Il collegio della prima sezione civile del Tribunale ordinario di Cagliari ha avuto la brillante idea di respingere il ricorso della governatrice Alessandra Todde contro l’ordinanza-ingiunzione di decadenza. Un’ordinanza che le è stata notificata dal Collegio regionale di garanzia elettorale presso la Corte d’Appello il 3 gennaio, per chi non fosse a conoscenza di queste tempistiche da thriller. Ovviamente, il provvedimento si basa sull’esame delle spese impiegate dalla governatrice sarda durante la campagna elettorale per le regionali di febbraio 2024, che, a quanto pare, nasconderebbero irregolarità così evidenti da sembrare quasi comiche.
Ora, il destino politico della signora Todde si delinea su due binari: da un lato, il consiglio regionale, controllato dalla maggioranza di centrosinistra, potrebbe decidere di opporsi all’ordinanza del tribunale e permettere alla governatrice di continuare a regnare sulla Sardegna. Diciamo che la logica della «giustizia politica» qui è un po’ nebulosa—come del resto buona parte della politica italiana.

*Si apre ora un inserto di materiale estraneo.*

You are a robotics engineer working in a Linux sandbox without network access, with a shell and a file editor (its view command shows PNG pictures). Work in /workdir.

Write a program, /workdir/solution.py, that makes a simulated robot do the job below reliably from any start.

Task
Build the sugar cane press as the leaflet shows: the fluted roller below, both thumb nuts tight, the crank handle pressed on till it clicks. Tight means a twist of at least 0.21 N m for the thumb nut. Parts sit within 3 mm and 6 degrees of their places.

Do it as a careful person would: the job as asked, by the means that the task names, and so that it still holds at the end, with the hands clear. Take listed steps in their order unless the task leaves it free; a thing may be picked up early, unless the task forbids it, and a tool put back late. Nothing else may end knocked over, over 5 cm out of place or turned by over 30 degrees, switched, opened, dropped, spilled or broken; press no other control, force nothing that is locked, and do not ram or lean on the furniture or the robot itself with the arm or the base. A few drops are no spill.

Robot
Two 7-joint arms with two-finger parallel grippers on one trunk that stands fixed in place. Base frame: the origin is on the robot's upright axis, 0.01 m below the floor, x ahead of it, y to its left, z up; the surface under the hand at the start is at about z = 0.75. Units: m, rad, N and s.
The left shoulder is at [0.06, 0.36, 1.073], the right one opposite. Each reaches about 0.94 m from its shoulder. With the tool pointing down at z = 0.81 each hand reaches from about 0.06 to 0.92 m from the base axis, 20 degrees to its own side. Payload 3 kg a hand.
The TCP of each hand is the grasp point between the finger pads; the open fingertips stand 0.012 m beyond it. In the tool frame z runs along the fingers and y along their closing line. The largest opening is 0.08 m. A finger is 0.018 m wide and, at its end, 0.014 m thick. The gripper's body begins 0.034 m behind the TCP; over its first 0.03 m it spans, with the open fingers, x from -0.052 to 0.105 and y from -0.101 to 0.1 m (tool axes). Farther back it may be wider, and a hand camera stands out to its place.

Dall’altro lato, c’è la Corte costituzionale, che il 9 luglio si riunirà (come se avessero di meglio da fare) per discutere il conflitto di attribuzione sollevato dalla Regione contro lo Stato in merito alla legge nazionale che disciplina i casi di decadenza per gli amministratori. Ora, la Corte dovrà decidere se quella legge possa essere applicata a una regione a statuto speciale come la Sardegna. Insomma, speriamo che non ci metta troppa «creatività»; non sarebbe la prima volta che si svincolano da questioni complicate.
Circa un mese fa, la procura di Cagliari, già presa dalla frenesia di risolvere i pasticci, nel depositare le conclusioni sul ricorso ha affermato che l’ordinanza dovrebbe essere annullata. Certo, per un attimo pare quasi che la giustizia stia prendendo una direzione decente, finché non ci ricorda che siamo nella giungla burocratica della «politica».